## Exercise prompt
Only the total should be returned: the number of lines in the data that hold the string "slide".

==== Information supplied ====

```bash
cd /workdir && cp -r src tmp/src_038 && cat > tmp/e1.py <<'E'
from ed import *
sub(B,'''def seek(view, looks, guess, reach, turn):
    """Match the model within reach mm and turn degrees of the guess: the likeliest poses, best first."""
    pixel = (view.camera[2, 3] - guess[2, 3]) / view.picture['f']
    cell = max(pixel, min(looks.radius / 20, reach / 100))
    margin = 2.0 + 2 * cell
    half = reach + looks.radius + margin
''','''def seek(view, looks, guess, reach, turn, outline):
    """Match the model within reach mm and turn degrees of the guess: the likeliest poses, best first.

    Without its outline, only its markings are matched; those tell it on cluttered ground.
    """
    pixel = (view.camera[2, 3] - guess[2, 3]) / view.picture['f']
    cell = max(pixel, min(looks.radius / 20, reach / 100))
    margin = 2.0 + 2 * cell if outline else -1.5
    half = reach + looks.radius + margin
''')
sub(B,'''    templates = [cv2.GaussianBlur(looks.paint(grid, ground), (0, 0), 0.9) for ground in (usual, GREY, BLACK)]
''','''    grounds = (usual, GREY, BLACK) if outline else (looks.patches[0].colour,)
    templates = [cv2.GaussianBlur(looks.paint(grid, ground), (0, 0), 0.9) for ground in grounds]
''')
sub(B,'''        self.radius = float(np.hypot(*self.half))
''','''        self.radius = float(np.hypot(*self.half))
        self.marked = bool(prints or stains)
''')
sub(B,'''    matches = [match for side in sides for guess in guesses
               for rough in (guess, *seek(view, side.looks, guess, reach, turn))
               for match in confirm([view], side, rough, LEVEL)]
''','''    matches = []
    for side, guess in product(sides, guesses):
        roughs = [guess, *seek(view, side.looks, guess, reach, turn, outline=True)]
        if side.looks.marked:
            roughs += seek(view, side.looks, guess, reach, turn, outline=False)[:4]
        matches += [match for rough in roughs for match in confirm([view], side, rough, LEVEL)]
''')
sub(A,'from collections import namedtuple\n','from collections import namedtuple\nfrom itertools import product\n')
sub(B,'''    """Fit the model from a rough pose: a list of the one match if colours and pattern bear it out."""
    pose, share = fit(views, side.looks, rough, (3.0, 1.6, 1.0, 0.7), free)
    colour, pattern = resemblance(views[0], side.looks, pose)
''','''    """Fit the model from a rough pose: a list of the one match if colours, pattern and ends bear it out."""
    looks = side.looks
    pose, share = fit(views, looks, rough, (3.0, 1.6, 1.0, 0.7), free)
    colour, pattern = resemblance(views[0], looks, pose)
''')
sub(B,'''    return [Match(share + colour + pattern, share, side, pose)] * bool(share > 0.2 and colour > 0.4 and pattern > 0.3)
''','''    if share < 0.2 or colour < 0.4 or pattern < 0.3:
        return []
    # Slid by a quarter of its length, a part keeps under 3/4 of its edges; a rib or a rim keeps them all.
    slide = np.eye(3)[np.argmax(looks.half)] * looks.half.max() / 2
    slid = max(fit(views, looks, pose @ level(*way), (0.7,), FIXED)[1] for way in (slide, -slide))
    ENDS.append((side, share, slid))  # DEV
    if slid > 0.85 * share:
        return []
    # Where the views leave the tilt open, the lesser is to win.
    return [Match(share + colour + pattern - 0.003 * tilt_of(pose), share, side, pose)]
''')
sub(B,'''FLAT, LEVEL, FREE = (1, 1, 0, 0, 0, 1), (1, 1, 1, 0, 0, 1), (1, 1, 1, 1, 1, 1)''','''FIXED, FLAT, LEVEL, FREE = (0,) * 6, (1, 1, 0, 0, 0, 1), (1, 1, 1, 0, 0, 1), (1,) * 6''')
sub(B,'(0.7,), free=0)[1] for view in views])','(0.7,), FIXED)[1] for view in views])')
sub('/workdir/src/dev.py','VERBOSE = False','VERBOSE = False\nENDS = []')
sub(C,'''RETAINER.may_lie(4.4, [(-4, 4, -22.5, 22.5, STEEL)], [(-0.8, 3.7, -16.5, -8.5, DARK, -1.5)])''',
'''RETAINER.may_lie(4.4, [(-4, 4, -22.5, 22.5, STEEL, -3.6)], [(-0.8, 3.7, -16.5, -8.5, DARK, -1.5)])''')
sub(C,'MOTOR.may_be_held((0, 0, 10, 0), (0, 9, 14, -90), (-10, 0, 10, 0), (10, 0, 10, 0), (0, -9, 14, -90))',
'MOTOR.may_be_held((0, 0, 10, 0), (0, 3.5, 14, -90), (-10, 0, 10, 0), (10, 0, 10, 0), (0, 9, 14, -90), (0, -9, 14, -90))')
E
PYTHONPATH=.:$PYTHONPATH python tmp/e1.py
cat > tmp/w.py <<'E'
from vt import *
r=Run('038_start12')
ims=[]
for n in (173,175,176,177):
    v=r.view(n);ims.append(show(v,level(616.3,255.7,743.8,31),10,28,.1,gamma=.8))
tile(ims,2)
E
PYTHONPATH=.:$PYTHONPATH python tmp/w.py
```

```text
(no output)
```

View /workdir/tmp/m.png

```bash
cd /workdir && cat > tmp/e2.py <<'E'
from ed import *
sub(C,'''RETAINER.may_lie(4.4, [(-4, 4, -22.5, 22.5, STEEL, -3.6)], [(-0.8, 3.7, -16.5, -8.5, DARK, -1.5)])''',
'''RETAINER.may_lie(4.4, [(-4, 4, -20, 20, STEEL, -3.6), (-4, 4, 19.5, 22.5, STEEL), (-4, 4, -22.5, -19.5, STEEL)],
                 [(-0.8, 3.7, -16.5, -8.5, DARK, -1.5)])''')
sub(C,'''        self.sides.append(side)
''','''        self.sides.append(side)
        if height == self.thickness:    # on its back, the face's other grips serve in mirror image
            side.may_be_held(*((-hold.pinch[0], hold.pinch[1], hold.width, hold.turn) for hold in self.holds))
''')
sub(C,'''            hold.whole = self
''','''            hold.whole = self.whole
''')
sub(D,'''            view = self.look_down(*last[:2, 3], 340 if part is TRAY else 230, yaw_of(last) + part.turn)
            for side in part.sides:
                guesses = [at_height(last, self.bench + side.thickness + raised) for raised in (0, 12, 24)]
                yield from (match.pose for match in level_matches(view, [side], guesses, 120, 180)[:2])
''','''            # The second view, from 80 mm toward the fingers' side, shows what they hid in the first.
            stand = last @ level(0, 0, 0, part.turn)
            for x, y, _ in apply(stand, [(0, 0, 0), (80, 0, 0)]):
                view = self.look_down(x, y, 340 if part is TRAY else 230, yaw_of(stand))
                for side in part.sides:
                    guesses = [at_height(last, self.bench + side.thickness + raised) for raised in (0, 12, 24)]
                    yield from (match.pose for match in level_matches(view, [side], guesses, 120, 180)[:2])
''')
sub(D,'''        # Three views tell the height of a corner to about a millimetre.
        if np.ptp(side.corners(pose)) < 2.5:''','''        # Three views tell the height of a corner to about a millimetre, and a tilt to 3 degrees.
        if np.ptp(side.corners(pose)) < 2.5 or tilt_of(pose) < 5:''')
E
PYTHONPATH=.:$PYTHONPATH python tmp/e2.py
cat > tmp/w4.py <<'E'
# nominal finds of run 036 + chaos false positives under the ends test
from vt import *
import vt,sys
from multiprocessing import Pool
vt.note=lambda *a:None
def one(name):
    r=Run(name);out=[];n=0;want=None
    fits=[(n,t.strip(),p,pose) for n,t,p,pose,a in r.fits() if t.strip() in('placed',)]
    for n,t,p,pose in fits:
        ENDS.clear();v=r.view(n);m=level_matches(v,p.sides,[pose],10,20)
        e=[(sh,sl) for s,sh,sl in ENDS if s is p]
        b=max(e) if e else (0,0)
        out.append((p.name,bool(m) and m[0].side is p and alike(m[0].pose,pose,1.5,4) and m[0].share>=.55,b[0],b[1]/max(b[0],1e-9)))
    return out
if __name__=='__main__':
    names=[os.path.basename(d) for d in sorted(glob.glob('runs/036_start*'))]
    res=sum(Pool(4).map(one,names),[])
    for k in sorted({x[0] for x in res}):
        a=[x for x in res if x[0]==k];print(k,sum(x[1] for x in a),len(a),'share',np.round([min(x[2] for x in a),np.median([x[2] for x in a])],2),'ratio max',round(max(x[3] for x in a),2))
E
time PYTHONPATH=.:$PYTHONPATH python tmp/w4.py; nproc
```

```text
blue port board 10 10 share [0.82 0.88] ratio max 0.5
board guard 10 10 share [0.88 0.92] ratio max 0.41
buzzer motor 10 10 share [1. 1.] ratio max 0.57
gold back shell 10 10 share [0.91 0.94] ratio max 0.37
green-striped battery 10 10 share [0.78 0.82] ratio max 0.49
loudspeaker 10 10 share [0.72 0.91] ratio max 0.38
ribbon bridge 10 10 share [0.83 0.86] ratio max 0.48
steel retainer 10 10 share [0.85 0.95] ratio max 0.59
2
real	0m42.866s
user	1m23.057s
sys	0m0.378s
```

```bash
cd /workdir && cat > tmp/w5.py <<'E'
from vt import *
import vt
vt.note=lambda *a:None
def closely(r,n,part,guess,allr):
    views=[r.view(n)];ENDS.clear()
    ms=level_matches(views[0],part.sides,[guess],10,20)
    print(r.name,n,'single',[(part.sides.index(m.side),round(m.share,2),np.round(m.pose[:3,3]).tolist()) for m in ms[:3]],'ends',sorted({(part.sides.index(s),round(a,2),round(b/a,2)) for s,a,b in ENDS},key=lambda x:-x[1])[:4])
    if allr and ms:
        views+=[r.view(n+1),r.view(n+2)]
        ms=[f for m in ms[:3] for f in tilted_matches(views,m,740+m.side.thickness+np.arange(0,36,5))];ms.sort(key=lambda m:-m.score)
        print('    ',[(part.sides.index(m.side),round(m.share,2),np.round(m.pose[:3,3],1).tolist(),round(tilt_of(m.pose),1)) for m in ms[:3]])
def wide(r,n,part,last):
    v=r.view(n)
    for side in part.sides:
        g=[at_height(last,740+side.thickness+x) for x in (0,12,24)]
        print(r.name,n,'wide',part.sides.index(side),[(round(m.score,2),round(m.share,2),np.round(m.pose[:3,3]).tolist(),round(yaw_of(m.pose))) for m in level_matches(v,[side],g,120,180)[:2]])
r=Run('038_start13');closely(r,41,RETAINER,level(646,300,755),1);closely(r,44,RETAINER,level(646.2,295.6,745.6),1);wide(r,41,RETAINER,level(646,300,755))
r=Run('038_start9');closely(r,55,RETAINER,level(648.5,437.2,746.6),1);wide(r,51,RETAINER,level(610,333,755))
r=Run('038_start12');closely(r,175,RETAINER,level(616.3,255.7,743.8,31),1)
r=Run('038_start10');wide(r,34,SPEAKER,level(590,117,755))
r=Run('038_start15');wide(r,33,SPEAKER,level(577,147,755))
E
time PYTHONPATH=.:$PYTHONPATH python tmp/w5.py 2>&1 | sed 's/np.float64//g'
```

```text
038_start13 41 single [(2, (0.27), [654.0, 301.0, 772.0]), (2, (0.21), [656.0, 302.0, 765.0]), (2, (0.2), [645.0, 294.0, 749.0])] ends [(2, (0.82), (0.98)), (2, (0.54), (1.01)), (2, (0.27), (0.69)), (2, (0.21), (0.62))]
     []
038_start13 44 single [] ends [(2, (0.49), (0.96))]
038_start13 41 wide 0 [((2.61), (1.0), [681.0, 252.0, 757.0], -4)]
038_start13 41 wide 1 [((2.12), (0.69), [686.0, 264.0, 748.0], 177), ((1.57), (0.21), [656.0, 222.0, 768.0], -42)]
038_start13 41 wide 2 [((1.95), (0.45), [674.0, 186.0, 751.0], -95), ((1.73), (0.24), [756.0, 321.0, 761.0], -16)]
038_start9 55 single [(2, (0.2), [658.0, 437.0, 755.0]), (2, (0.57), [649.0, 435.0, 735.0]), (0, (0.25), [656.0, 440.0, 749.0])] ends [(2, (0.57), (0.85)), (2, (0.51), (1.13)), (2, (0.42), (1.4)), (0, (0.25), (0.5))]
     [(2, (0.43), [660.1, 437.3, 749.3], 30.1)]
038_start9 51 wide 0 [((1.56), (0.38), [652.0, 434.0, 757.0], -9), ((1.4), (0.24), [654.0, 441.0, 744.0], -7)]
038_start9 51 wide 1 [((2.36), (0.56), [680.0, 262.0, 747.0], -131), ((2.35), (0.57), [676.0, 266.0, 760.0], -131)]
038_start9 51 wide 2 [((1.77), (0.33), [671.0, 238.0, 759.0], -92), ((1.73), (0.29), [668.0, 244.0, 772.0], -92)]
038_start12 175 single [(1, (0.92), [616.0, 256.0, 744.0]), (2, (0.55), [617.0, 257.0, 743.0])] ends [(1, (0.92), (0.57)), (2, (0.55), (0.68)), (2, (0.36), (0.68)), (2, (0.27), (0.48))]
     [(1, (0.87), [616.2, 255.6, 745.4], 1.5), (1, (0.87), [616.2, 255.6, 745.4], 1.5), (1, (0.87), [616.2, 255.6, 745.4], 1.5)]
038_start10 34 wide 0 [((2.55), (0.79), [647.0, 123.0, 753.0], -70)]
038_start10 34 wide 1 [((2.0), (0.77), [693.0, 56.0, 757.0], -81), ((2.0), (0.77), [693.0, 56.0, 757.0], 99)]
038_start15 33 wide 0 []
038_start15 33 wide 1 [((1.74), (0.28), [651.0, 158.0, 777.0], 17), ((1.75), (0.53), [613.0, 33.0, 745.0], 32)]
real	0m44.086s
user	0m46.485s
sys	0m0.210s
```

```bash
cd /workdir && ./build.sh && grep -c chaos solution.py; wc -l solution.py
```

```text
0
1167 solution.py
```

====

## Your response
2